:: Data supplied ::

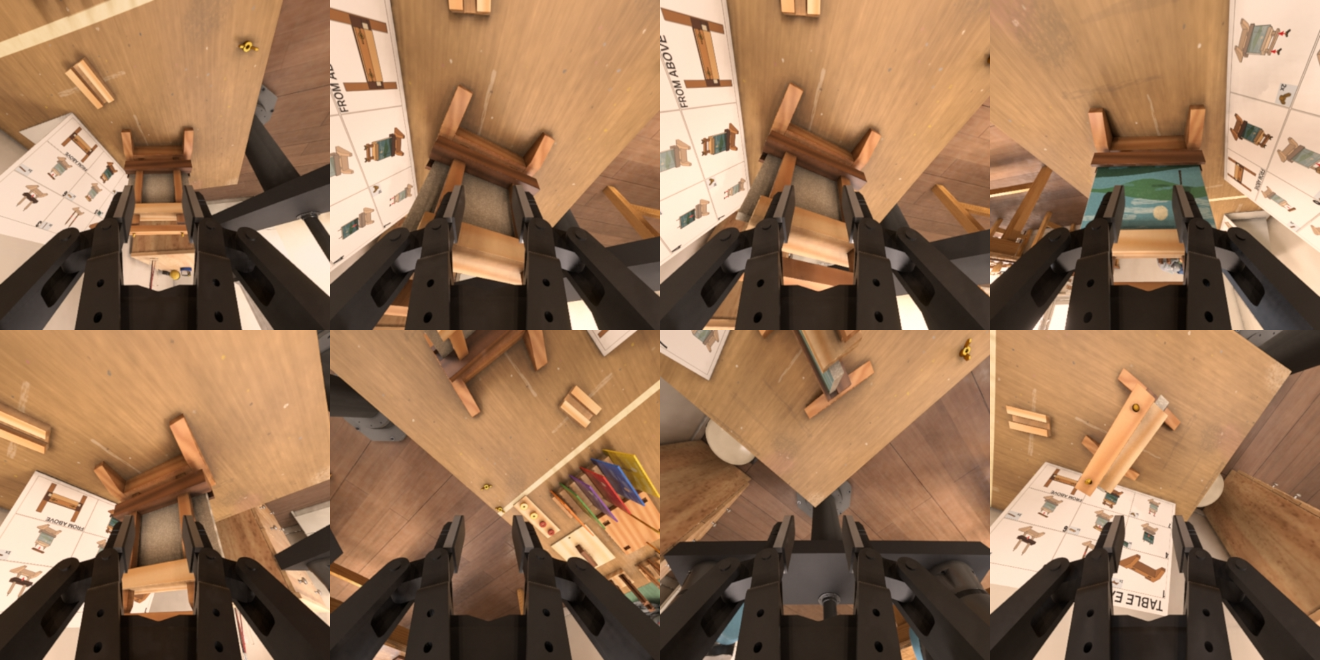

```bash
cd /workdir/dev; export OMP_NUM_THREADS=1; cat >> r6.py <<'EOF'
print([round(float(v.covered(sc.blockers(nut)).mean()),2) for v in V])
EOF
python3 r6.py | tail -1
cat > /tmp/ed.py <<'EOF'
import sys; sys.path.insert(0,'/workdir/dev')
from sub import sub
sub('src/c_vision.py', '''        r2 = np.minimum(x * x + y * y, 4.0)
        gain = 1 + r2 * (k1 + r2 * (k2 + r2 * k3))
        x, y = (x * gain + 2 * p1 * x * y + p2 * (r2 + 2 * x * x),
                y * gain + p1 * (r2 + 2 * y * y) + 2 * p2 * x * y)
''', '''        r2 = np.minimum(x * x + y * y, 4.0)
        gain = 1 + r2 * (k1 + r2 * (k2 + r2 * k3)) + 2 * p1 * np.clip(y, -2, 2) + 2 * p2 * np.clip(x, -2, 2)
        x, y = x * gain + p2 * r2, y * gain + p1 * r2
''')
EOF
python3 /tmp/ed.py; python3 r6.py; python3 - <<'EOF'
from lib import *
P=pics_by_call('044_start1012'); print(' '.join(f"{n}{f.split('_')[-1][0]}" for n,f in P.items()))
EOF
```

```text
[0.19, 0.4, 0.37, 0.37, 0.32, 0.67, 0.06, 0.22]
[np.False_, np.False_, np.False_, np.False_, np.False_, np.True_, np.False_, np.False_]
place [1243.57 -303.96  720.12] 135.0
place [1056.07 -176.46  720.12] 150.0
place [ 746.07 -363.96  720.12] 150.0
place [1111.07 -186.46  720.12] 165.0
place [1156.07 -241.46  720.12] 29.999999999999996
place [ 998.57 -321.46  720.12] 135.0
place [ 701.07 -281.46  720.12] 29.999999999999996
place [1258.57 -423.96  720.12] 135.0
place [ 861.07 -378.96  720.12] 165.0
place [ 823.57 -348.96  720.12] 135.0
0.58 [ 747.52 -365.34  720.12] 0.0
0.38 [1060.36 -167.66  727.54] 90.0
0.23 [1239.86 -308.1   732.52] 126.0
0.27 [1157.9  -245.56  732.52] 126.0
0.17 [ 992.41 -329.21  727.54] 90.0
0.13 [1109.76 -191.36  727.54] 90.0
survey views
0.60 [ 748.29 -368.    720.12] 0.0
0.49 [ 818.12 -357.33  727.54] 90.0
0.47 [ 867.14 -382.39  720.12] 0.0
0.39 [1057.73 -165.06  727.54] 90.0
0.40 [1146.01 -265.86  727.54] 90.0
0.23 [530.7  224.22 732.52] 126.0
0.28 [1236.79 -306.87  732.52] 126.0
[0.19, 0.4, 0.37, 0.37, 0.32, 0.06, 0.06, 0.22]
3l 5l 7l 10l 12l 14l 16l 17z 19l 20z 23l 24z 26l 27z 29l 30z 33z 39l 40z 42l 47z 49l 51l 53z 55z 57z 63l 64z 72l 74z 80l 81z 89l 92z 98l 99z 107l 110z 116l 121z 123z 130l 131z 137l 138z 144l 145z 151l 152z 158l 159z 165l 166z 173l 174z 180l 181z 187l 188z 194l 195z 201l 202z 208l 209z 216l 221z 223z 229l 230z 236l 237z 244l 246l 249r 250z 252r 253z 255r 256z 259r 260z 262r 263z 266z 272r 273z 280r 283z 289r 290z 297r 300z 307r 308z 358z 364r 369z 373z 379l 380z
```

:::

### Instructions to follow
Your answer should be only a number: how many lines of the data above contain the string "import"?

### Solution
3